Tecnologia e Inovação
UNILA inicia construção de edificação inovadora no Campus Integração

O projeto Ombo'éva (que em guarani quer dizer “Quem ensina”) será mais um dos atrativos do Campus Integração da UNILA. Uma parceria da Universidade com a Empresa Brasileira de Participações em Energia Nuclear e Binacional (ENBPar) e com a Fundação Stemmer para Pesquisa, Desenvolvimento e Inovação (FEESC), a edificação no conceito Nearly Zero Energy Building (Nzeb) – ou “construções com energia quase nula", em tradução livre – está sendo erguida em frente ao Bloco de Alojamento B.

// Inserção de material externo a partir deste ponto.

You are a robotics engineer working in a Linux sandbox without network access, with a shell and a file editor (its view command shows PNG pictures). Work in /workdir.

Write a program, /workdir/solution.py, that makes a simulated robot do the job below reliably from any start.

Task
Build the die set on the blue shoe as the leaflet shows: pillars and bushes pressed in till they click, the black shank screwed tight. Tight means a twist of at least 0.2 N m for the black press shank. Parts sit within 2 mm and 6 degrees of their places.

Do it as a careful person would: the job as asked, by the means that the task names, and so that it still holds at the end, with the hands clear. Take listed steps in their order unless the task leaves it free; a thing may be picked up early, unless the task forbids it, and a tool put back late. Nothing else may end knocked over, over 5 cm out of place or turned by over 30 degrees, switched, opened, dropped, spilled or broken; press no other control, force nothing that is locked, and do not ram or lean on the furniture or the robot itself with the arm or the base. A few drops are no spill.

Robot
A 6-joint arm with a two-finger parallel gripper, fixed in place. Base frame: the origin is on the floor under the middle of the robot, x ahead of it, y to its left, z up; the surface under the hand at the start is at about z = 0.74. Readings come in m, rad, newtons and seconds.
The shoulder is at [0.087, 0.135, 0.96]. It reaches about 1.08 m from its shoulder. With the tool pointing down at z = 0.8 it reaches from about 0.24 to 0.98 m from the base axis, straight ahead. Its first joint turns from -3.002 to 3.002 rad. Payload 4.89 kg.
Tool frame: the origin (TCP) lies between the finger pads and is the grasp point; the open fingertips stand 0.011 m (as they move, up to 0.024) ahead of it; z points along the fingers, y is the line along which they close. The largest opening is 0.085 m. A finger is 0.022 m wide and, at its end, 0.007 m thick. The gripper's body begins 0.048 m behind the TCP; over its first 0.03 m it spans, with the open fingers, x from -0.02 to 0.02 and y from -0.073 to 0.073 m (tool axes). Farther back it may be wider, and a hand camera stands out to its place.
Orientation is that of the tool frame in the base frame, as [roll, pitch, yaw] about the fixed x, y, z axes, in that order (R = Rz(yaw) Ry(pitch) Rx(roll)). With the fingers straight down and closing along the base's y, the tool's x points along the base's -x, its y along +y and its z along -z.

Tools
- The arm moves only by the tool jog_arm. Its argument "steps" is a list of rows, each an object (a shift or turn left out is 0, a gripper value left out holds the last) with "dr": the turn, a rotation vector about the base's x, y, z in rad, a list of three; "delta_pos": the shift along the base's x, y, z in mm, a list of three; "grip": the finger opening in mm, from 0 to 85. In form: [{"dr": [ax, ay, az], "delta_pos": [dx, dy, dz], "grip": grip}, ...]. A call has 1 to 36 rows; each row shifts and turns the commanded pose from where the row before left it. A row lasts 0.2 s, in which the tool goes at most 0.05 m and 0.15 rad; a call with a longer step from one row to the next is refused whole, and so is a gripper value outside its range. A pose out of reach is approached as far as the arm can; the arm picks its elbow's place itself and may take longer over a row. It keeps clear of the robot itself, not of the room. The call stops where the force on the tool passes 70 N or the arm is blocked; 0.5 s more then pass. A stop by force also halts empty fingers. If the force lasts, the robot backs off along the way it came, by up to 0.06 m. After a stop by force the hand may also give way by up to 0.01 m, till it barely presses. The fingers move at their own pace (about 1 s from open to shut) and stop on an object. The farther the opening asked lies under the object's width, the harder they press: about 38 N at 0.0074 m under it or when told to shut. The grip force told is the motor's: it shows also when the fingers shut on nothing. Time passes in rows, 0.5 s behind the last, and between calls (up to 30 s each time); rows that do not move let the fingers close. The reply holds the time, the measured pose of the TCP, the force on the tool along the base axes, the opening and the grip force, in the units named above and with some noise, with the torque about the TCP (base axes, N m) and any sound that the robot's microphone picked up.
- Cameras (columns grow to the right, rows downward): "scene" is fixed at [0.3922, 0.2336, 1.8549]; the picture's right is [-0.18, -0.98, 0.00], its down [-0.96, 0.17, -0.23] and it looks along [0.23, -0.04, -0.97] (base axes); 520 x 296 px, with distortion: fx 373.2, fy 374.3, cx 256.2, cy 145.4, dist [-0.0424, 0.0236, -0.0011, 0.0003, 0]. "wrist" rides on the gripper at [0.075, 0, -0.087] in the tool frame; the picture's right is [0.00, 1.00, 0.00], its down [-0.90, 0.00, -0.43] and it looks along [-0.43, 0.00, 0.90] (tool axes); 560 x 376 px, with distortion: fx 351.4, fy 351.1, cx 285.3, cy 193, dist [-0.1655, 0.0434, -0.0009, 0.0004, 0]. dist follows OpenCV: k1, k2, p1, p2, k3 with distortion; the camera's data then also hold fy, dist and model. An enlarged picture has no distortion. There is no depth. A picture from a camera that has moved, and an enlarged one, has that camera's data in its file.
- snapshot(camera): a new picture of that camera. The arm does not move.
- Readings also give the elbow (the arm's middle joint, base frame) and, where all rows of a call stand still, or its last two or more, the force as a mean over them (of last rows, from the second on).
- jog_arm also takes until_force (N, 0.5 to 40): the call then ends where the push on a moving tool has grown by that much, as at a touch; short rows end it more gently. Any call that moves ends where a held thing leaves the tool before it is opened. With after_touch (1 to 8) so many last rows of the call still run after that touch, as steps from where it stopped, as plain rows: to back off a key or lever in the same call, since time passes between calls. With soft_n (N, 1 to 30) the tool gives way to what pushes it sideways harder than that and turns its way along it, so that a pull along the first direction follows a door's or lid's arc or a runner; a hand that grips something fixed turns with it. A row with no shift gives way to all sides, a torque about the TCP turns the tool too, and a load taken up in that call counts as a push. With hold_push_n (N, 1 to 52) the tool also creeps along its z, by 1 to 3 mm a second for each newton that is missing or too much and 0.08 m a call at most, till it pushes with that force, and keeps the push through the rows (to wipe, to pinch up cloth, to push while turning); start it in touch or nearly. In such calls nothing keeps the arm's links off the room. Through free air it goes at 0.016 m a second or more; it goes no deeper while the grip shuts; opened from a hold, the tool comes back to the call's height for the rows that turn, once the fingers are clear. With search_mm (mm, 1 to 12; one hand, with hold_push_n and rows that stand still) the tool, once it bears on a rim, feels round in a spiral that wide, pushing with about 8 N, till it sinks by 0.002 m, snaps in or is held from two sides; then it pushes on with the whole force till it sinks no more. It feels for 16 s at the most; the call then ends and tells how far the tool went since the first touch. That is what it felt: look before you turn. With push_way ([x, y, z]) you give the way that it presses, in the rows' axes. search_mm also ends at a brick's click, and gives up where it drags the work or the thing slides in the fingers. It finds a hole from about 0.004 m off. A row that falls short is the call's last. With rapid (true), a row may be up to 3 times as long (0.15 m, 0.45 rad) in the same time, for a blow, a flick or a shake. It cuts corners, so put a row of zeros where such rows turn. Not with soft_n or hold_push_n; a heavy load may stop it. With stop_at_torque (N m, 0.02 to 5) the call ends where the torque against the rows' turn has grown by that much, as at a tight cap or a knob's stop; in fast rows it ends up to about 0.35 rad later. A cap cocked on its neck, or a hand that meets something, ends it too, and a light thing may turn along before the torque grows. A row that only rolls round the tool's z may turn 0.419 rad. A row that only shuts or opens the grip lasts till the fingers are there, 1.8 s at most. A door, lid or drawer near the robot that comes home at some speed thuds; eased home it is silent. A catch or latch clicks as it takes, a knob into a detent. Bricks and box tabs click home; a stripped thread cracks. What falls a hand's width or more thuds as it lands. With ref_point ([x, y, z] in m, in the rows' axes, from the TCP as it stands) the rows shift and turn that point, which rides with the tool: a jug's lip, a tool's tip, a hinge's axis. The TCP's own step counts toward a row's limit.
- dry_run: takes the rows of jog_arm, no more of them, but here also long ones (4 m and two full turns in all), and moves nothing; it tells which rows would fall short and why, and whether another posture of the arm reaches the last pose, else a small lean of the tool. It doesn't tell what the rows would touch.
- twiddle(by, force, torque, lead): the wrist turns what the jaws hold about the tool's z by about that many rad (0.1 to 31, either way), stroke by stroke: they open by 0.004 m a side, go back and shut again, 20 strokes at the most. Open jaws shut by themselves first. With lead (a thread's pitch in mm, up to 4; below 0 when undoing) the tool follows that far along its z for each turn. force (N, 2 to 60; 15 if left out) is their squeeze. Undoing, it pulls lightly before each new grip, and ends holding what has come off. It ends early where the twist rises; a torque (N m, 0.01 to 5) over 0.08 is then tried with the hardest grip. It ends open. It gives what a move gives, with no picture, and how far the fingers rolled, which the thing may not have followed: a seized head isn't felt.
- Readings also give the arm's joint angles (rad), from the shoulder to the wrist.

As atividades no canteiro de obras tiveram início em janeiro. Quando estiver finalizado, o espaço funcionará como um laboratório multiusuário para o desenvolvimento de pesquisas. “O Nzeb possibilitará a visitação a uma edificação inteligente e sustentável, de modo a fomentar a pesquisa e o desenvolvimento de novas tecnologias na área da construção civil. Por sua localização estratégica na região da tríplice fronteira, almeja-se que o Nzeb da UNILA desperte o conhecimento e propague a ideia da viabilidade de outras edificações Nzeb nos arredores”, afirma o prefeito universitário, professor Ivan Araujo.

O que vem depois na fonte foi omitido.